Quando si parla di mummificazione, pensiamo subito ai faraoni e all’Antico Egitto: e a ragione, perché gli egizi sono stati pionieri e maestri nei procedimenti di conservazione dei defunti, considerati una vera e propria arte i cui segreti venivano tramandati principalmente per via orale. Fino a poco tempo fa eravamo a conoscenza di soli due testi sul tema: ora se ne aggiunge un terzo, un vero e proprio manuale sulla mummificazione, contenuto all’interno di un papiro medico. È il cosiddetto Papiro Louvre-Carlsberg, così chiamato per via della proprietà condivisa tra il museo francese del Louvre e la collezione di papiri della Carlsberg Foundation (Danimarca): lungo sei metri, risale al 1450 a.C. circa, ed è di ben mille anni più antico degli altri due manoscritti sulla mummificazione.

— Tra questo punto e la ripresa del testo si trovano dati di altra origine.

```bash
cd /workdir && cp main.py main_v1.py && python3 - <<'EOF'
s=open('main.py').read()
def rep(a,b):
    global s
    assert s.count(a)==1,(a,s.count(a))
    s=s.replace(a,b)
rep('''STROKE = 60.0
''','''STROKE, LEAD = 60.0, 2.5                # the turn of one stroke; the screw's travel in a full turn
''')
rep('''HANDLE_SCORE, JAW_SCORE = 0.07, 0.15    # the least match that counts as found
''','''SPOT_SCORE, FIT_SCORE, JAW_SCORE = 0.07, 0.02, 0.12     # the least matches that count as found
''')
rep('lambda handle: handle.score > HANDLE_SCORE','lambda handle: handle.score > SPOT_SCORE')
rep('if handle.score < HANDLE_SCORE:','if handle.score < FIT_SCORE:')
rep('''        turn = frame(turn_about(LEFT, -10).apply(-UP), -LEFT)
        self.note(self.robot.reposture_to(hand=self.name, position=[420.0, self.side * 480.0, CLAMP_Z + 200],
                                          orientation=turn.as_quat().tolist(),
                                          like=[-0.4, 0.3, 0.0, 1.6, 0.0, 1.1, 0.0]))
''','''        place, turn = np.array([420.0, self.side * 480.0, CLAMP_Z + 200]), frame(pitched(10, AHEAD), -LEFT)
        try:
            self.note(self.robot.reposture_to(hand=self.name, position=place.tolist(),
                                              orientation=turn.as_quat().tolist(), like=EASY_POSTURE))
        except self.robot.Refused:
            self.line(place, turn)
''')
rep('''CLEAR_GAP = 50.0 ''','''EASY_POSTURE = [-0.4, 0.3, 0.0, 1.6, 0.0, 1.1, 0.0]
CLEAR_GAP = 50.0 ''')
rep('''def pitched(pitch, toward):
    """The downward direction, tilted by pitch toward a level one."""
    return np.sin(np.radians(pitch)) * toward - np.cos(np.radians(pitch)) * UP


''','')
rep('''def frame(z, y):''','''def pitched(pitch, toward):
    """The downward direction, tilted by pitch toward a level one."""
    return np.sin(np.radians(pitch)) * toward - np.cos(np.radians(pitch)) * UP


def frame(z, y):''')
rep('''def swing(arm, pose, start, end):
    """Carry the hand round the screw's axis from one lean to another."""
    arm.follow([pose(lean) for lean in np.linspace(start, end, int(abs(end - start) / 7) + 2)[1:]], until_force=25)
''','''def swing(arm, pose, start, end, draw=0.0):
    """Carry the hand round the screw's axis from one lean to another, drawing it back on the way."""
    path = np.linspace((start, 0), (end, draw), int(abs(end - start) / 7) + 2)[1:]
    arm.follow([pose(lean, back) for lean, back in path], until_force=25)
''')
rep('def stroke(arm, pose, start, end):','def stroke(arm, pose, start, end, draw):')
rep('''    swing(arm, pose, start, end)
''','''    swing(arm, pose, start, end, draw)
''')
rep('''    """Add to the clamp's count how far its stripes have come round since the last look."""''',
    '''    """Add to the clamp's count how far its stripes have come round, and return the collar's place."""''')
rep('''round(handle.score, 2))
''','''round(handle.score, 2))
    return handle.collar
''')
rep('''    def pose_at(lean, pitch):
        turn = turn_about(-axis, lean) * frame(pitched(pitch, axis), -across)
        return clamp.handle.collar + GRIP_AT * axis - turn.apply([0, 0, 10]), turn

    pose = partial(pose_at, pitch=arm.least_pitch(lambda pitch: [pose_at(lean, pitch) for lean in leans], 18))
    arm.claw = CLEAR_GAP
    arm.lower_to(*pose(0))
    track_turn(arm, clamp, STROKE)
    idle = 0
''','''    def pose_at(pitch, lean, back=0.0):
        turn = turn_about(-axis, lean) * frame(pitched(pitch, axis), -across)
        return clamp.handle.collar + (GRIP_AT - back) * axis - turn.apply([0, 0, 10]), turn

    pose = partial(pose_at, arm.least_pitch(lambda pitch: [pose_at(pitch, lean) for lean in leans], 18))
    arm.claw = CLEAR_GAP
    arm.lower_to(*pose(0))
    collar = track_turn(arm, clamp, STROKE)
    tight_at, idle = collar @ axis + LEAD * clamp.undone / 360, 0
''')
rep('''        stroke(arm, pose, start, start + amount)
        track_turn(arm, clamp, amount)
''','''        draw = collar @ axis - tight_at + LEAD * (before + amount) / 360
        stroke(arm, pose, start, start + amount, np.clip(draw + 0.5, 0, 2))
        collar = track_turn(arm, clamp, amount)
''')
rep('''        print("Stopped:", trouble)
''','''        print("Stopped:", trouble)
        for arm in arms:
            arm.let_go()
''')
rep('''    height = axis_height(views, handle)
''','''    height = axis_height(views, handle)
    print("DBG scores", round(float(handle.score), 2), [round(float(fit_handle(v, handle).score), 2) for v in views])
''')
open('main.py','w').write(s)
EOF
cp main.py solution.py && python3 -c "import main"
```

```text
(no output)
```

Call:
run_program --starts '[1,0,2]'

Il testo non è rivolto ai neofiti del mestiere, ma funge piuttosto da promemoria per gli addetti ai lavori: non tratta infatti le tecniche di base della mummificazione, ma descrive i dettagli di alcuni procedimenti, come la preparazione di unguenti e l’uso di diversi tipi di bende. In particolare spiega in che modo mummificare il volto del defunto, utilizzando sostanze ricavate da piante aromatiche e cotte in un liquido che il mummificatore spalmava su teli di lino rosso, che andavano poi appoggiati sul volto della futura mummia. «La descrizione di questo procedimento è uno dei dettagli più interessanti del manuale», afferma Sofie Schiødt, l’egittologa che ha revisionato il papiro.

Questa procedura, fino ad oggi sconosciuta, veniva ripetuta ogni quattro giorni, per 17 volte. La mummificazione durava in totale circa 70 giorni: i primi 35 servivano a svuotare e seccare il corpo, che nei restanti 35 giorni veniva avvolto, profumato e riposto nella bara. Negli intervalli tra un procedimento e l’altro, i mummificatori coprivano il cadavere con teli e bacchetti di incenso, che accendevano per tenere lontani insetti e scarafaggi. Un procedimento lungo e complicato, che si concludeva con la celebrazione di riti religiosi volti ad accompagnare il defunto nel suo viaggio nell’aldilà.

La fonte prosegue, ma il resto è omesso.